Ora, ora, como dançam bem! Que preparo físico acrobático!
E isto por uma garrafinha! Imaginem o coração dos
rapazes! A ovação foi ensurdecedora. Eu também
aplaudi, o que é justo é justo, as duas mereciam
ganhar! No entanto, vim embora pensando que me negaria a fazer
esse papel e a dançar essa dança! Mesmo que minhas
pernas aguentem subir na Pedra do Bau, não é mais
uma questão de pernas, mas de mentalidade! Que bom que
os jovens me reconhecem, e sabem que sou diferente, por que não
conseguiria ser como eles são.
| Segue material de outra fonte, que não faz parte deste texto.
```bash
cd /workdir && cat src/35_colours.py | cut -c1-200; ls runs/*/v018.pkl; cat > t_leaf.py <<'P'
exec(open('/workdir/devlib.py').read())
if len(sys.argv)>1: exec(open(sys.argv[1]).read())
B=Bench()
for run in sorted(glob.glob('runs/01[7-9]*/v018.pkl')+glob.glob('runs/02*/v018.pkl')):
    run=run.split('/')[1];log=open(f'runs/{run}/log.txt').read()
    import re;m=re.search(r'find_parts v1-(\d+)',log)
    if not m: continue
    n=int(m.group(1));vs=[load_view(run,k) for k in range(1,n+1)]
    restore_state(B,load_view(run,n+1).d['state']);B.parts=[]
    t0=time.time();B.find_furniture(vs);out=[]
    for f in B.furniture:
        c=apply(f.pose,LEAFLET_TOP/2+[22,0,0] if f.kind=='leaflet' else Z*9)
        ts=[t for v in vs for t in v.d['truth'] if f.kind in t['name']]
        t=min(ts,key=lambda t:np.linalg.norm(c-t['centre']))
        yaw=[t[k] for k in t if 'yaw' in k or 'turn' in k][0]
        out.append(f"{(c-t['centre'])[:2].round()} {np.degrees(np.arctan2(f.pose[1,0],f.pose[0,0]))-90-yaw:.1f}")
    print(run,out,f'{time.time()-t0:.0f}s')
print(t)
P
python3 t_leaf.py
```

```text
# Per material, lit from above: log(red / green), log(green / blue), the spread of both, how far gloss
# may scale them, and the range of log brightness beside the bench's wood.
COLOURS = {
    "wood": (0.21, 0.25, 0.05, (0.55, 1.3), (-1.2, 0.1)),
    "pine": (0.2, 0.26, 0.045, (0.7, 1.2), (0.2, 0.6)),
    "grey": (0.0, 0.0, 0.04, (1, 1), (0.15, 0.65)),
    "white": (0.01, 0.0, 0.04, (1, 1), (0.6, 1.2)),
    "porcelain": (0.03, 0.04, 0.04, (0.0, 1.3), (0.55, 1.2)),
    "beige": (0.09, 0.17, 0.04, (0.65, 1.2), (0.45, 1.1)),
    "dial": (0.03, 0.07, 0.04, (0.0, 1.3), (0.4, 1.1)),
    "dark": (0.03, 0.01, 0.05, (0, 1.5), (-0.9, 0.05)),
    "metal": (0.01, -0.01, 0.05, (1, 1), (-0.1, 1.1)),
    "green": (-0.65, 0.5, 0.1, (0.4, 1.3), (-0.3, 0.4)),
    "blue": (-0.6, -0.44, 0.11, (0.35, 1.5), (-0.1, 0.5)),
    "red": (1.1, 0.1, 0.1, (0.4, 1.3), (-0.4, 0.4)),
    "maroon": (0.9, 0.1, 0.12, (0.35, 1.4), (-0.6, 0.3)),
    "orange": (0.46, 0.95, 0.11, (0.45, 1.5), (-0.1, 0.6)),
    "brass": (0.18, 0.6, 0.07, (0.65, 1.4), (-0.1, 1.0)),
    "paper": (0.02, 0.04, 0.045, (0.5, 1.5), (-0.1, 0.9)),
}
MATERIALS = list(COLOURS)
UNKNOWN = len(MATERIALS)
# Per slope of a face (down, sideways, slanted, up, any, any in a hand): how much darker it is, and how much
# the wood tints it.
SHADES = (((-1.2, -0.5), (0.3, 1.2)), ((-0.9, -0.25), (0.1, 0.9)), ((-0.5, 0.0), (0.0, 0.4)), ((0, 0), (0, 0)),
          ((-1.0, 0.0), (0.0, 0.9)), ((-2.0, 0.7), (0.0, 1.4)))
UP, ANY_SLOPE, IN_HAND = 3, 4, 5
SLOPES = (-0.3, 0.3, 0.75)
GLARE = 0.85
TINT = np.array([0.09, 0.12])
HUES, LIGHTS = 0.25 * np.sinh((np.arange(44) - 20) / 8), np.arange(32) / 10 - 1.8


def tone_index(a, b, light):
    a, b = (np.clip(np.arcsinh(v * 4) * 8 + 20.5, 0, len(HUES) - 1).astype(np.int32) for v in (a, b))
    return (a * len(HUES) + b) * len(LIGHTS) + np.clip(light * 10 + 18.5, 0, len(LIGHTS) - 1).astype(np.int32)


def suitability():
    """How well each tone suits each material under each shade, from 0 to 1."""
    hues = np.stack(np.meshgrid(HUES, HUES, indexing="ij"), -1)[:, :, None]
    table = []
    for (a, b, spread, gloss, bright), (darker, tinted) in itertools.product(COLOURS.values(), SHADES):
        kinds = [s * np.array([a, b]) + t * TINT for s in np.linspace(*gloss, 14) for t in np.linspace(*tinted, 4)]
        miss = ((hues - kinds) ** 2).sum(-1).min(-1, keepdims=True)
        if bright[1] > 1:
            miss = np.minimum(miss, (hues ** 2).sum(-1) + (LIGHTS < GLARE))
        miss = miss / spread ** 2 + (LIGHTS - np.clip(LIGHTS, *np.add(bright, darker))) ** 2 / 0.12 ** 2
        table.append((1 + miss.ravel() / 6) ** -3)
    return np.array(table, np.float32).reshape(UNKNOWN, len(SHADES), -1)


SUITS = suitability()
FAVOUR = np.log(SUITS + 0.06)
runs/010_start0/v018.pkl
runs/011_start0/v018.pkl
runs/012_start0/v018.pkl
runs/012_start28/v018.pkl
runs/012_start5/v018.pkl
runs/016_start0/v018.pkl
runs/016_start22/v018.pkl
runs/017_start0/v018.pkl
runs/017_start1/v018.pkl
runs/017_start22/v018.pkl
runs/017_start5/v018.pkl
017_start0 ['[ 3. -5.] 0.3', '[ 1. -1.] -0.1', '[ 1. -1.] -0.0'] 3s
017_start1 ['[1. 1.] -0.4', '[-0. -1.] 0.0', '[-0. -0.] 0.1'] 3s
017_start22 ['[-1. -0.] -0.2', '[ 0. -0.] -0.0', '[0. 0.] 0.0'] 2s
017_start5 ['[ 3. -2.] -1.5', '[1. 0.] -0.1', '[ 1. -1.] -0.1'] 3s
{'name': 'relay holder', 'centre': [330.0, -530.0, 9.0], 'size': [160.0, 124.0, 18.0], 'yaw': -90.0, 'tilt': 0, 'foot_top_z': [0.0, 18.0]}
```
Não faço críticas,
elas são um absurdo cultural, mas com certeza não
me igualo a esse bando.
O bom de tudo é que tenho uma certa coerência interna:
não preciso tantas provas de que valho alguma coisa e consigo
estar só, sabendo que posso viver e me divertir e aborrecer
tanto como se tivesse um bando de gente a tiracolo!
Estou sendo apresentada a mim mesma, como dizia, mais velha e
mais consciente...e estou gostando um pouco do que vejo, por incrível
que pareça. Passo por um Karaoquê, e escuto`gente
cantando em inglês com bom sotaque e muita bossa, enquanto
a galera dança no sereno. Não sinto vontade de parar.
O vento frio vai empurrando meu corpo para o aconchego do carro.
Ligarei o ar condiconado, será delicioso!
Tranco-me por dentro, dou uma gorjeta ao rapaz, pelo vidro entreaberto.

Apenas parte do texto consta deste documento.